When it was light enough to use the binoculars he glassed the valley below (2).

To glass; este verbono existe. En español estamos más que habituados a esta costumbre de verbalizar sustantivos, costumbre que es conscientemente abusiva, a veces con cierto matiz de chanza. Además de que el inglés no se presta tanto a estas deformaciones, to glass suena bien, natural, y de cualquier forma es más práctico que decir “to look through glasses”. De la misma manera que este neologismo requiere imaginación, pero no una imaginación aumentativa, no la imaginación que agrega, que es un plus, como pueden ser la de Joyce o la de Carroll, sino una imaginación regresiva, previa a la realidad, algo similar pasa con la ficción de McCarthy en general. Un adjetivo que quizás le calce bien es el de visceral. Calificar la ficción de McCarthy como realista sería una disminución. Ella se refiere a algo más que la realidad, pero en dirección inversa a lo que tradicionalmente consideramos como ficción, como fantasía; reformulemos: se refiere a algo menos que la realidad. Se refiere a un estadio anterior o más real que la realidad. Si nos figuramos la realidad como un cuerpo desnudo, la ficción sería comúnmente el cuerpo emperifollado, saturado de ropa, y la ficción de McCarthy, sus músculos, sus nervios, su esqueleto.
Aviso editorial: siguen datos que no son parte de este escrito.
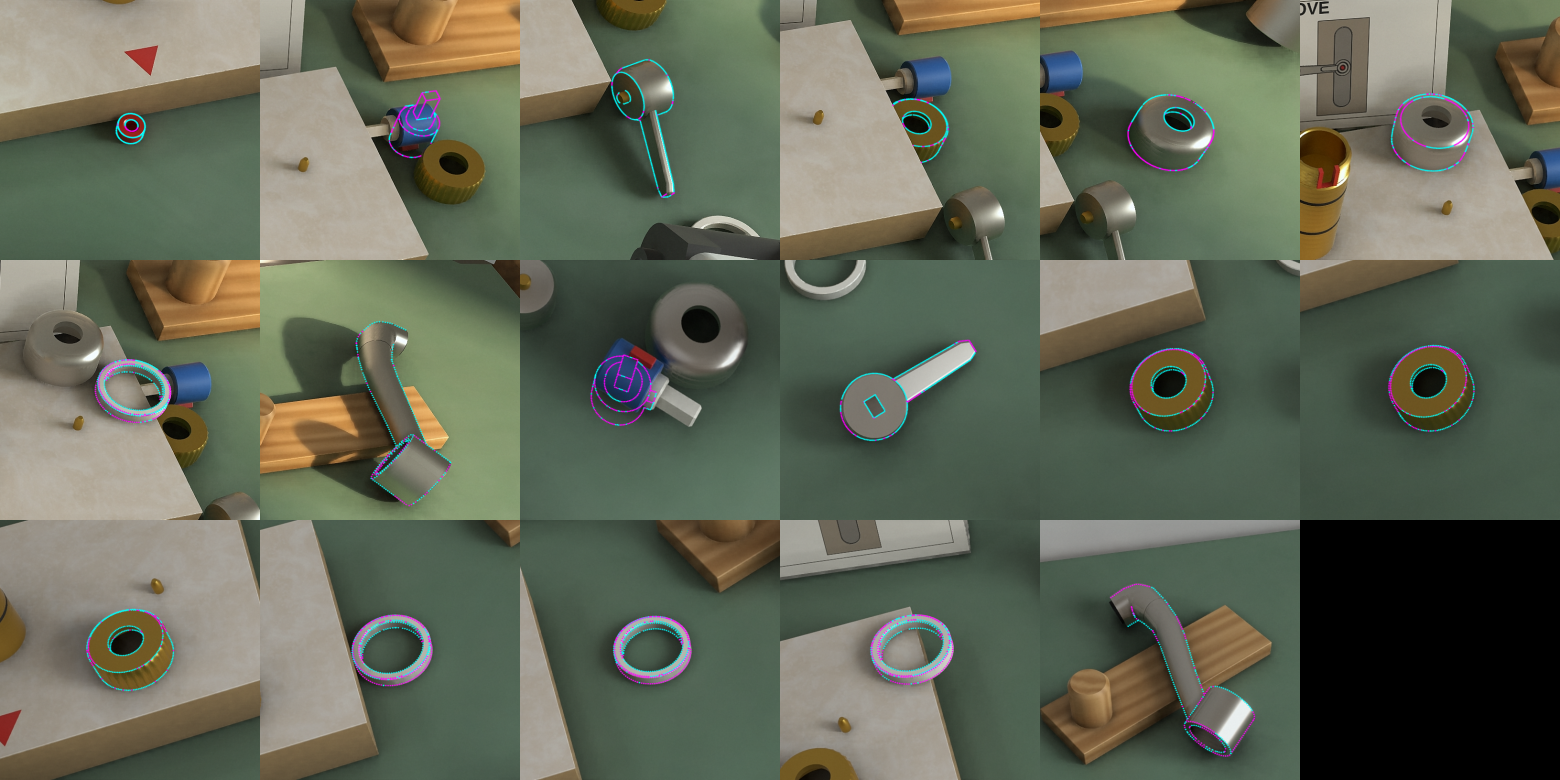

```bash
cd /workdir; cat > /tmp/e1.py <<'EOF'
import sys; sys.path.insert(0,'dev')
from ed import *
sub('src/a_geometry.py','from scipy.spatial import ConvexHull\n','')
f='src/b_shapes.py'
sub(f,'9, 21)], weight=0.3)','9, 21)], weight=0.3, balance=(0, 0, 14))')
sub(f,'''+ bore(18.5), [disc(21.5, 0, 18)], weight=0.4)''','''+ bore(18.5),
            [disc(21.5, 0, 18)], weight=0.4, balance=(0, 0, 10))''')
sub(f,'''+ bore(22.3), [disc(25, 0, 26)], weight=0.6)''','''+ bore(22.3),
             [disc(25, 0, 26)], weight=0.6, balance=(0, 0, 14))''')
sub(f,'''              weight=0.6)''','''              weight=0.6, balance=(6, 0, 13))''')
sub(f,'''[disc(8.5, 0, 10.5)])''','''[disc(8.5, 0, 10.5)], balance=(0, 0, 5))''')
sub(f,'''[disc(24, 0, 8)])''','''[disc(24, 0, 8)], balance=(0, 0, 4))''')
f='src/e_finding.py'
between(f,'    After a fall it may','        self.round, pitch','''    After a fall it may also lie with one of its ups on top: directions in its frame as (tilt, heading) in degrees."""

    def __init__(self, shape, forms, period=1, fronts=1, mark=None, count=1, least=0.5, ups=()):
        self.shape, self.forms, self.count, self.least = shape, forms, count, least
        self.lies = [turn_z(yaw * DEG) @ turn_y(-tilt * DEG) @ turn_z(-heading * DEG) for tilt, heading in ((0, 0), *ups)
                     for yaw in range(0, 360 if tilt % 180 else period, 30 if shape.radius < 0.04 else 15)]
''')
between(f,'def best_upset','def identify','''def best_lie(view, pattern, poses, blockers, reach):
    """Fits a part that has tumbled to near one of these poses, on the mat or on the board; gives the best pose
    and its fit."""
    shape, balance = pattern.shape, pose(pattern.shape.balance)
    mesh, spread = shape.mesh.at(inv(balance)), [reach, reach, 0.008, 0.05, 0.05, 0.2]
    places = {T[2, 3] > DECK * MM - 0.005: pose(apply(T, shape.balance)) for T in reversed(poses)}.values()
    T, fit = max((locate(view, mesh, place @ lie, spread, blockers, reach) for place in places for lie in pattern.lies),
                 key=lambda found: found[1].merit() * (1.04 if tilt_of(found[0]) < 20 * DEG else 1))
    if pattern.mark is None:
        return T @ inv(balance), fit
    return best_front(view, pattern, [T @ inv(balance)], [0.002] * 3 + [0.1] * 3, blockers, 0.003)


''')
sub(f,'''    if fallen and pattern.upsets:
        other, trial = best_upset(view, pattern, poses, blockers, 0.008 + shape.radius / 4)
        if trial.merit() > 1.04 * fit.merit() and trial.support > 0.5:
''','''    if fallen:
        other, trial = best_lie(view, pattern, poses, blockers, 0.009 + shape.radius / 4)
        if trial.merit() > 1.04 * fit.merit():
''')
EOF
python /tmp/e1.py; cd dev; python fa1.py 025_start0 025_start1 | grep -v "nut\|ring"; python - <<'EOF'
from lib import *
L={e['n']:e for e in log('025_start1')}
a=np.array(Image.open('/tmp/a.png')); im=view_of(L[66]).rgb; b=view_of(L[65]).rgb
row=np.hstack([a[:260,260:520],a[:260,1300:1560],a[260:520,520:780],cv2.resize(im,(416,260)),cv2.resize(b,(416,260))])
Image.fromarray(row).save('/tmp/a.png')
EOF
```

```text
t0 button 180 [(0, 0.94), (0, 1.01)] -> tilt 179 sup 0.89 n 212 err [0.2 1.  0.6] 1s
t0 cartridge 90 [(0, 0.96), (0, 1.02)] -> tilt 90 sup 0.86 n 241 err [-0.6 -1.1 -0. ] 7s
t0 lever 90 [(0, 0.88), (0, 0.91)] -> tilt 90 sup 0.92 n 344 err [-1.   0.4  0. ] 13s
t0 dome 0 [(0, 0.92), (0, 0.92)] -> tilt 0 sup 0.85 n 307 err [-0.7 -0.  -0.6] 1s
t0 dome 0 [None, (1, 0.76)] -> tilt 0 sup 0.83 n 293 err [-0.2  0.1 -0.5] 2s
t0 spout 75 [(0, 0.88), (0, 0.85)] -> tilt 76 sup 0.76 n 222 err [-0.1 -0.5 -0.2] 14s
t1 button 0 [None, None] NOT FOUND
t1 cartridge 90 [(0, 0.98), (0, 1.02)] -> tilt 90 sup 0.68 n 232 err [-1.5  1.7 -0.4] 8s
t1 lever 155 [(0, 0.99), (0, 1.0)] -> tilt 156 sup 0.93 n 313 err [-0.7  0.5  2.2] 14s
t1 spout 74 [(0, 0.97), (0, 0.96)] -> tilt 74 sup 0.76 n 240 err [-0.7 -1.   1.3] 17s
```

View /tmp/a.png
Para presentir su visión de la literatura quizás ayude su afamada desestimación de escritores como Marcel Proust y Henry James, a quienes declara no entender porque “no tratan de cuestiones relativas a la vida o la muerte”. El juicio es como mínimo debatible, ya que se apoya en la menos defendible de las exigencias: la exigencia temática. Además, por lo vago y al mismo tiempo ubicuo de los conceptos que demanda de todo escritor, sería difícil si no imposible diferenciar aquél que los incluyera de aquél que no (de alguna rebuscada manera, se podría sostener que hasta Samuel Beckett, cuando presume de no tratar de nada, trata al fin y al cabo de la vida y la muerte). En todo caso, la frase sirve menos para pensar con McCarthy que para pensar en McCarthy, una especie de cruce entre Walt Whitman y la Revelación de Juan llevada a la ficción: poético, intransigente, visionario, visceral.